Imagens obtidas pelo Google Earth Pro mostram a Vila dos Criadores em 2009, com apenas 250 habitações desconformes (HD), e em 2021, com 512HD. Prefeitura afirma que já existem mil moradias no local
Imagens obtidas pelo Google Earth Pro mostram a Vila dos Criadores em 2009, com apenas 250 habitações desconformes (HD), e em 2021, com 512HD. Prefeitura afirma que já existem mil moradias no local   Foto: reprodução/Google Earth

Há dois meses, a Justiça local adotou uma iniciativa inédita na região que busca dar fim à questão e fazer cumprir a sentença. Fernanda Menna, titular da 1ª Vara da Fazenda Pública de Santos, criou uma Câmara Judicial, instrumento previsto na lei e que busca estabelecer um plano de ação a partir de encontros e discussões envolvendo todas as partes, inclusive moradores da Vila dos Criadores.

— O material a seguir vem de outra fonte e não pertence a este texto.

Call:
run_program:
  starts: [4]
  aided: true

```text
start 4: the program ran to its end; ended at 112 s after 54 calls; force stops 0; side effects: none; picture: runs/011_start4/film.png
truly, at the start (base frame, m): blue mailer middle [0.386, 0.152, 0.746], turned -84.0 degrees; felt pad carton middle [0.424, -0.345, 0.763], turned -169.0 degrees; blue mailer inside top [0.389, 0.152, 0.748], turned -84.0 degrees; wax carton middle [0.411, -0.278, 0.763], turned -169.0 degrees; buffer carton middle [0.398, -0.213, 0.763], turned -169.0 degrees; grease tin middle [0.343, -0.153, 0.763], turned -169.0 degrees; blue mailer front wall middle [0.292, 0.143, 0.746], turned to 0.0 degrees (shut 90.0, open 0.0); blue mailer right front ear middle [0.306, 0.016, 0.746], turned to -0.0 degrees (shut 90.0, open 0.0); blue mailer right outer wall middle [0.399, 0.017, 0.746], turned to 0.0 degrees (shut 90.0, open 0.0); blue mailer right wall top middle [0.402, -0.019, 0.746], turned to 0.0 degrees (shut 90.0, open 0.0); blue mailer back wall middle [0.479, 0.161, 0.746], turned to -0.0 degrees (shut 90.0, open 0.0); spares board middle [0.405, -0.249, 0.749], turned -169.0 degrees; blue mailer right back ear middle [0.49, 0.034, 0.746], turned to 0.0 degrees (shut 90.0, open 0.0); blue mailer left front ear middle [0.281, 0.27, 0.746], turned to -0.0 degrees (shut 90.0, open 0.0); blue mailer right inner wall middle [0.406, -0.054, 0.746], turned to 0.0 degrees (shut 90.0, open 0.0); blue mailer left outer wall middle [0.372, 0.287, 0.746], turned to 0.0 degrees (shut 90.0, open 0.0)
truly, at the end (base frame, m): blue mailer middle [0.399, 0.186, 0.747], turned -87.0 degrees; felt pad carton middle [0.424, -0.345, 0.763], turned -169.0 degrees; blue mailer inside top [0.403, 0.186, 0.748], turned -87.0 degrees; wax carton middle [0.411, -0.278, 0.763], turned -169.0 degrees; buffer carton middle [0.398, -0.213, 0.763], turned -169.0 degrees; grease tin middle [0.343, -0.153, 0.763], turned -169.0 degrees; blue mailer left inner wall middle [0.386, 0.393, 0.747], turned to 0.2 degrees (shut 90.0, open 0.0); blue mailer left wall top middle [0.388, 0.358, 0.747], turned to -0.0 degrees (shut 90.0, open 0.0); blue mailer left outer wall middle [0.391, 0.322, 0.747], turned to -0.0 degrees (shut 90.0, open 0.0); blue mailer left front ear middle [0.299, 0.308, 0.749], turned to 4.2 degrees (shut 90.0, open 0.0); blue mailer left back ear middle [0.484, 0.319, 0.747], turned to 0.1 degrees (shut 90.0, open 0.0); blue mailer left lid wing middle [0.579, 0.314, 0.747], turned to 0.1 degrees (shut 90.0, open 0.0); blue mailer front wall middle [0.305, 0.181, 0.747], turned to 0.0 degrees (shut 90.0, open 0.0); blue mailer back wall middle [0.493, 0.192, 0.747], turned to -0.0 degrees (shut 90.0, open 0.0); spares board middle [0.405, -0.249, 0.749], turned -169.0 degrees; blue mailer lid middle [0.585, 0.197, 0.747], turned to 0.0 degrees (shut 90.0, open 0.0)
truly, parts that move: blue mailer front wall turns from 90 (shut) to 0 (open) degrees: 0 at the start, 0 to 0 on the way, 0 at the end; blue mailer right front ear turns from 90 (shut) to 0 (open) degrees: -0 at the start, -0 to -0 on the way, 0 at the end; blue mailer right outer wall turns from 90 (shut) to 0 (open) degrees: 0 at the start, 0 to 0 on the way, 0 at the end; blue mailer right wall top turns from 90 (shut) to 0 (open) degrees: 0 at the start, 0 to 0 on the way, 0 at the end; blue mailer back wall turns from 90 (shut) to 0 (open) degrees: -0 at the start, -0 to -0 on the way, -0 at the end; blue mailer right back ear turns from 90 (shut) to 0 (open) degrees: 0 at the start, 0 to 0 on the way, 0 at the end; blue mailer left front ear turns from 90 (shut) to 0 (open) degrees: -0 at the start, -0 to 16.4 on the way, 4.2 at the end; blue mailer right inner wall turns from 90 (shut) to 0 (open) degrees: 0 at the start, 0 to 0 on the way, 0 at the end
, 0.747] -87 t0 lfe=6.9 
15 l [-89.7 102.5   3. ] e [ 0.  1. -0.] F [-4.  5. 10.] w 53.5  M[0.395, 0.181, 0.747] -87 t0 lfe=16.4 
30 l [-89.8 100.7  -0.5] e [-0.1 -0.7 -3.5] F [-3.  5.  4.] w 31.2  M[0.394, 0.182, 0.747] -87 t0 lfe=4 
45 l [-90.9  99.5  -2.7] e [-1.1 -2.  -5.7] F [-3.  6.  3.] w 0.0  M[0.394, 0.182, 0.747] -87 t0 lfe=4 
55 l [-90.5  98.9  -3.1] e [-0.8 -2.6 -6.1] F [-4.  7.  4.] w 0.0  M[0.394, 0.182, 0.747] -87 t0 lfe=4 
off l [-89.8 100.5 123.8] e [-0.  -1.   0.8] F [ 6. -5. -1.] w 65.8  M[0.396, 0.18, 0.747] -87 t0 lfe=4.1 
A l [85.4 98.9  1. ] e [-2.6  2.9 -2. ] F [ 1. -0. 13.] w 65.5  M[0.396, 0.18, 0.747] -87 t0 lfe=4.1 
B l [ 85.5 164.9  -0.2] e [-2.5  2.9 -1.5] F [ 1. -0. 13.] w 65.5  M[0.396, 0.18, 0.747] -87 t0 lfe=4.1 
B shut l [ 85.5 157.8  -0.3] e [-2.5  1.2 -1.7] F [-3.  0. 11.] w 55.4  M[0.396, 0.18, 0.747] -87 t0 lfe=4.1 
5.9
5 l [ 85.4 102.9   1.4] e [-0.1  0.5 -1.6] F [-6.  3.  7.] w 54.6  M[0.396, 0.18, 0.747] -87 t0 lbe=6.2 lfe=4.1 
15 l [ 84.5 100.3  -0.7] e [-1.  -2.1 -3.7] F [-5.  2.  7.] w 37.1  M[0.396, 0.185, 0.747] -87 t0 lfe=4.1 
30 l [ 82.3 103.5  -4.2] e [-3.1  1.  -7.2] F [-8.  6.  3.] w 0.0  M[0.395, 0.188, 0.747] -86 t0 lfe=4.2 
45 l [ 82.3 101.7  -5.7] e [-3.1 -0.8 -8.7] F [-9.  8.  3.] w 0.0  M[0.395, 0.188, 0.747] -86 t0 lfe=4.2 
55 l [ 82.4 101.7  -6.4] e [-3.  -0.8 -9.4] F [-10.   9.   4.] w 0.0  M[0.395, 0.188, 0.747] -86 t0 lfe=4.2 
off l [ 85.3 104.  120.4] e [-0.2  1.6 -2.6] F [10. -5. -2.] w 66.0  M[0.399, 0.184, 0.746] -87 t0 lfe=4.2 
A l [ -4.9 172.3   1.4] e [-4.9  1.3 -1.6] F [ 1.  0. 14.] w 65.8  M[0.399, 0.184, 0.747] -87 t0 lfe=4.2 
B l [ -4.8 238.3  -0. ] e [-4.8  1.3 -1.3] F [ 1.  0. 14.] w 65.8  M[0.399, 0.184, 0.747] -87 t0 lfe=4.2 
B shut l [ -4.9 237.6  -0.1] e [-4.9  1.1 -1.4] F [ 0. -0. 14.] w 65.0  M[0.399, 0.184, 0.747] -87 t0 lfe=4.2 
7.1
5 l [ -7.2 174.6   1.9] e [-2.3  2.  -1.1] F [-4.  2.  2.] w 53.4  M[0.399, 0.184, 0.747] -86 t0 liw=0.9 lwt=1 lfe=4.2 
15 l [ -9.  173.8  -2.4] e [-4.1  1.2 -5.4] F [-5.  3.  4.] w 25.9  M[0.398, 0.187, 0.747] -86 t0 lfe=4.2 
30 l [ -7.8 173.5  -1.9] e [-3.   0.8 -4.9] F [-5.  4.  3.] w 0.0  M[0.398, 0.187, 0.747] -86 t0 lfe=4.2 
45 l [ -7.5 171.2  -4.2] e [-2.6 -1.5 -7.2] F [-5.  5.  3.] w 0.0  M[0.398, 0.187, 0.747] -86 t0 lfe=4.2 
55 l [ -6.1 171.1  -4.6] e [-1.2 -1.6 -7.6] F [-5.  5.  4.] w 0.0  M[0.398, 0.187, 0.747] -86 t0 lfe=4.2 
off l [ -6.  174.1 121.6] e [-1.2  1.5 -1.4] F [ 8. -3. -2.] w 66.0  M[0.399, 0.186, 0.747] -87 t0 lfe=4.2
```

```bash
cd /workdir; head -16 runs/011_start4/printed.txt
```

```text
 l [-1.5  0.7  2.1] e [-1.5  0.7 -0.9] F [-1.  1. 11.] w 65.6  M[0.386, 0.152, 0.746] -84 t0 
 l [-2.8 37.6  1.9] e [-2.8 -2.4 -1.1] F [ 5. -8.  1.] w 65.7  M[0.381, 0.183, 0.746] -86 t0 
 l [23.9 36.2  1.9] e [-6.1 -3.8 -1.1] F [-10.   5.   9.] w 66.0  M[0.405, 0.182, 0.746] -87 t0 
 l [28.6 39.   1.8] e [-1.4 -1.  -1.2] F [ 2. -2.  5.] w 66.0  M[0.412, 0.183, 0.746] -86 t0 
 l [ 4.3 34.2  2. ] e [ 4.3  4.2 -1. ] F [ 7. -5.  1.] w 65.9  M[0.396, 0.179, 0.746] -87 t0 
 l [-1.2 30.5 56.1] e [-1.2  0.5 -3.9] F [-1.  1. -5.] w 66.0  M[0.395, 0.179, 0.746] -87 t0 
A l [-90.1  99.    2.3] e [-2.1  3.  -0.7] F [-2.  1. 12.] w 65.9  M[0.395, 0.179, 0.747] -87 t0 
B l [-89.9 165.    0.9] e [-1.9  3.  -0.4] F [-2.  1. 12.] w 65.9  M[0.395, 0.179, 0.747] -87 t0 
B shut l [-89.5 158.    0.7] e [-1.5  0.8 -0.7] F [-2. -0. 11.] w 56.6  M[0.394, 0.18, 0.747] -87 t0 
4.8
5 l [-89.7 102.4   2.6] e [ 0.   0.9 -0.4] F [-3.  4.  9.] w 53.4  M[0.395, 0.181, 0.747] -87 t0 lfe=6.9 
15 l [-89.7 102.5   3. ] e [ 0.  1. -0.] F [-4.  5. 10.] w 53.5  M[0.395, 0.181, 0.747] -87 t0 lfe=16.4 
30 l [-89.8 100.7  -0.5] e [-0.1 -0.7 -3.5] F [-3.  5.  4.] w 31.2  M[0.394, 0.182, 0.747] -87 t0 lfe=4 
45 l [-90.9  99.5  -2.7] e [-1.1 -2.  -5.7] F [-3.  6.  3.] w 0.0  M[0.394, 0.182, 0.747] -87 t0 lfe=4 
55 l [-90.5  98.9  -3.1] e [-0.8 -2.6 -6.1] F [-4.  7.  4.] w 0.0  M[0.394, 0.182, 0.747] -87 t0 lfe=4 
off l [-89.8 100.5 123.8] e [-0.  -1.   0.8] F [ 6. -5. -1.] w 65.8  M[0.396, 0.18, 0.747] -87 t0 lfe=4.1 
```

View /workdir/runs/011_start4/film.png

Da câmara, fazem parte secretarias e conselhos municipais, Cohab, Defesa Civil, Instituto Brasileiro de Direito Urbanístico, o Núcleo de Justiça Restaurativa do Judiciário e arquitetos e urbanistas das faculdades locais. “Depois de 20 anos da sentença proferida e sem uma solução até agora, foi preciso encontrar outros caminhos. É um balão de ensaio para tentarmos fazer uma governança pública o mais transparente e participativa possível”, afirma a juíza, que está em Santos há apenas um ano.


O primeiro encontro da Câmara ocorreu no final de janeiro e outros estão programados.


Inércia
No despacho que criou a Câmara, em novembro de 2021, a magistrada deixa registrados os motivos que levaram à adoção dessa medida: “Há um estado de coisas inconstitucional, caracterizado pela irresponsabilidade organizada no funcionamento da estrutura administrativa institucional vigente, que tem se mostrado, de forma patente, inerte, ineficiente, inefetiva à salvaguarda socioecológica, tanto da natureza quanto das famílias que residem em área de extremo risco, nada obstante ao já antigo comando jurisdicional vigente, descumprido”.


Frentes
O trabalho foi dividido em três frentes: social, ambiental e urbanística. Cada uma tem como lição de casa reunir e compartilhar informações que facilitem, ao final, a tomada de decisão. “Precisamos saber ao certo quais são os riscos a que essas famílias estão expostas. O grupo social vai trabalhar mais com a comunidade, conscientizando sobre esses riscos. Agora, há um elemento a mais, que é a necessidade de expansão do Porto, com todos os riscos tecnológicos que pode representar a presença de pessoas ali. É uma área ingrata para ser ocupada por pessoas”.


O primeiro encontro ocorreu no fim de janeiro. “Foi um encontro de apresentações. Todos puderam falar, se apresentar e expor as suas demandas”, diz. Os representantes da Vila dos Criadores acrescentaram um risco ao quadro já complexo: o acesso à vila, feito por um único caminho. “Se há um incêndio ou uma necessidade de esvaziar o local rapidamente, será uma tragédia”.


Imagens aéreas mostram casa com piscina entre as moradias irregulares da vila
Imagens aéreas mostram casa com piscina entre as moradias irregulares da vila   Foto: Fernando Camacho

A prefeitura
Em nota, a prefeitura de Santos diz que vai reforçar o monitoramento da área por meio da aquisição de novas tecnologias (mapeamento por satélite) e com apoio da Polícia Militar. “A Prefeitura já encaminhou para a Câmara projeto de lei que prevê a criação de Operação Delegada com apoio da Polícia Militar Ambiental, que poderá ampliar e dar apoio às ações da Guarda Civil Municipal visando o congelamento de áreas irregularmente ocupadas”.


A Prefeitura afirma também que, após a desativação do antigo lixão, a Companhia Ambiental do Estado (Cetesb) solicitou à Prefeitura a análise detalhada da qualidade do solo e da água no local.


“O trabalho, que é composto de várias fases, foi iniciado em 2002 e concluído neste ano. A análise de risco (última etapa) apontou risco para ingestão de água subterrânea (ou seja, sem risco às famílias que ocupam a área). O trabalho já foi entregue à Cetesb, que atualmente analisa os resultados, inclusive, com o apoio do Município”.